The conversion agency has installed several wells at the northern boundary of the base that draw water to the surface and treat it; the water is then re-injected south of the wells. Officials say 100 pounds of contaminants have been removed so far.

Community activist Anne Callison says that is an outmoded technology that "would take twenty years to do nothing."

But the development agencies aren't concerned. According to the LRA, none of the plumes at Lowry are underneath any property that the authority is developing. And Dick Anderson of the Stapleton Development Corporation, the organization overseeing the redevelopment of the old airport, says he thinks "the Air Force has taken all the action they need to take. We don't believe the Lowry plume will have any impact on Stapleton."

Air Force officials don't apologize for their slow approach. "Until we collect additional information, we can't say whether or not a pathway doesn't exist," says Tim Caretti, Lowry's environment coordinator. "We don't feel like we're putting anybody at risk." He adds that he hasn't seen any outcry at recent public meetings because he hasn't seen any people.
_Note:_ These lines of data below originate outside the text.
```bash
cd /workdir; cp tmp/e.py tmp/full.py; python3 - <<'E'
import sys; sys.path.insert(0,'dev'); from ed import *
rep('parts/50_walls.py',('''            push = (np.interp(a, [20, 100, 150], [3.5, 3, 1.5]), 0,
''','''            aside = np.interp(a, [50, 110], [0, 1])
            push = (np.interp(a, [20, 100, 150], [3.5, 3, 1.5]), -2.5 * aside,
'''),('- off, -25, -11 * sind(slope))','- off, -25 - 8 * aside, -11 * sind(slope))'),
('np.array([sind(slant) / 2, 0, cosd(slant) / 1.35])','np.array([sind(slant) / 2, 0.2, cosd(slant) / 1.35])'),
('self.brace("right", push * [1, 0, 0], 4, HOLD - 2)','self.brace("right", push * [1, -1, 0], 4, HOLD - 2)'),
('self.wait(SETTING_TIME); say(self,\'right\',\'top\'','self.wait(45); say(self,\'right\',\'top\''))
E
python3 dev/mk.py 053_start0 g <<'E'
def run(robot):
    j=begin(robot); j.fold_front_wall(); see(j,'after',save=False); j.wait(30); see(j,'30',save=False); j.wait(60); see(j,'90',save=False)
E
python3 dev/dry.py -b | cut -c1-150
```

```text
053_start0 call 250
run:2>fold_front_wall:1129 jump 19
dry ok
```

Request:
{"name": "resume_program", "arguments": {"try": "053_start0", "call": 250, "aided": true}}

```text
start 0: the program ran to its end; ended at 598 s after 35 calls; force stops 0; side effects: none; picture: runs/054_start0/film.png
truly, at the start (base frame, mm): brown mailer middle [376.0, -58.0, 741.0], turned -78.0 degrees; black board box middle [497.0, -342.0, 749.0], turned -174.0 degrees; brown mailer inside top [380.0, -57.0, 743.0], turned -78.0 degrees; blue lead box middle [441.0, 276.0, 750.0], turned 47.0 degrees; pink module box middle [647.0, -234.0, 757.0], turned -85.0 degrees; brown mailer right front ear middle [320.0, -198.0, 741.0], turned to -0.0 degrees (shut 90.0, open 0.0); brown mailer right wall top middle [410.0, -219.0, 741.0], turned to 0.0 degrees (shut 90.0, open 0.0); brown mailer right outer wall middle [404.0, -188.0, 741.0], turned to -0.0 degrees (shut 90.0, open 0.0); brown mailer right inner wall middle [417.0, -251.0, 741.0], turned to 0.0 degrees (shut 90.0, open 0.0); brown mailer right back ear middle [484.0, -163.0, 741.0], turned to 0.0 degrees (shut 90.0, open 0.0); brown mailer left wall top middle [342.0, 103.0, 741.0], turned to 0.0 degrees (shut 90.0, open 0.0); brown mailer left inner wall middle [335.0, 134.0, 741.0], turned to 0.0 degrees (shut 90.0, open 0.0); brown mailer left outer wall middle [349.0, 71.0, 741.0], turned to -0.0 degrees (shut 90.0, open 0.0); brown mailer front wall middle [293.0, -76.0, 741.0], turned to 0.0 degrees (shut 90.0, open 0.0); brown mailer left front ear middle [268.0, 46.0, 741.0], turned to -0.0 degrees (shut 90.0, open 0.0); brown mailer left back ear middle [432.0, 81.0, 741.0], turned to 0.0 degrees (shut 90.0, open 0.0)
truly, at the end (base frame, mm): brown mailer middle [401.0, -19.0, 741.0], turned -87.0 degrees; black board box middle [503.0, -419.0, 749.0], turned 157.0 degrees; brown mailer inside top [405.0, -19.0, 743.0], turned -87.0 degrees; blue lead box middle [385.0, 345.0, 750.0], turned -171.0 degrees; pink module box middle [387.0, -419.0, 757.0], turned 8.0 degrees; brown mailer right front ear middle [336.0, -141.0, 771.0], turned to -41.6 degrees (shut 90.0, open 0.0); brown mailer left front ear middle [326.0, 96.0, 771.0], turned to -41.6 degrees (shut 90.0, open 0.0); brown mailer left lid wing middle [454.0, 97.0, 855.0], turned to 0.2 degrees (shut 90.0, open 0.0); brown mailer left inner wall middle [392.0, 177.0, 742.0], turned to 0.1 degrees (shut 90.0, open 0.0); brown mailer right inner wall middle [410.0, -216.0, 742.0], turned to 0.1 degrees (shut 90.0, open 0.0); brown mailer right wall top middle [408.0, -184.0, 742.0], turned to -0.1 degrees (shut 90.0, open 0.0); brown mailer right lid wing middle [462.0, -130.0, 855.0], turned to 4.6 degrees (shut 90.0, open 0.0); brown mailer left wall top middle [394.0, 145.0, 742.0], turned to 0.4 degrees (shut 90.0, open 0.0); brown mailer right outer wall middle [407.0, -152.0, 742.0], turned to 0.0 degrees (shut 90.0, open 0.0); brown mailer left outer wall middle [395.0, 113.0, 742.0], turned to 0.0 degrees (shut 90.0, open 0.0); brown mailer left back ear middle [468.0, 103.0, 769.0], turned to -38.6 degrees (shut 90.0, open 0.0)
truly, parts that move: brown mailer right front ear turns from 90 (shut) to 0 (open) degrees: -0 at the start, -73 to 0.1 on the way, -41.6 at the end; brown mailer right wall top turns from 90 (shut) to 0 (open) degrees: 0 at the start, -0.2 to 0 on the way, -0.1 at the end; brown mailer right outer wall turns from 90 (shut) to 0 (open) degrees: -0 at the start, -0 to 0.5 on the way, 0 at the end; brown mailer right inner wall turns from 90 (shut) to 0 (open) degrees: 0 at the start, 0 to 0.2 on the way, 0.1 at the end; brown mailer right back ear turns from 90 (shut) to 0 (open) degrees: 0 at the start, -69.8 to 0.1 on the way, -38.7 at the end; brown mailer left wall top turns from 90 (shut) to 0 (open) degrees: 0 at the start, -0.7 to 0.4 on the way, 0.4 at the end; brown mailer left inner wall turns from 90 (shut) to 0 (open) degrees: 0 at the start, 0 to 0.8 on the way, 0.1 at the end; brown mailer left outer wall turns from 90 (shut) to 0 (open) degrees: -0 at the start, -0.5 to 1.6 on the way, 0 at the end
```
He says that 1,500 invitations were sent to nearby residents to attend a meeting last May and that four showed up.

Irene Gomez, president of the EMNA, says that although she got a notice, she doesn't believe that 1,500 notices were sent out; she's still waiting for the Air Force to send her a list of who was contacted. But she does say that many neighbors are complacent and waiting for others to lead the fight against the plume. "Nobody's died that I know of from this contamination," Gomez says, "but I look forward to living to be eighty, not sixty."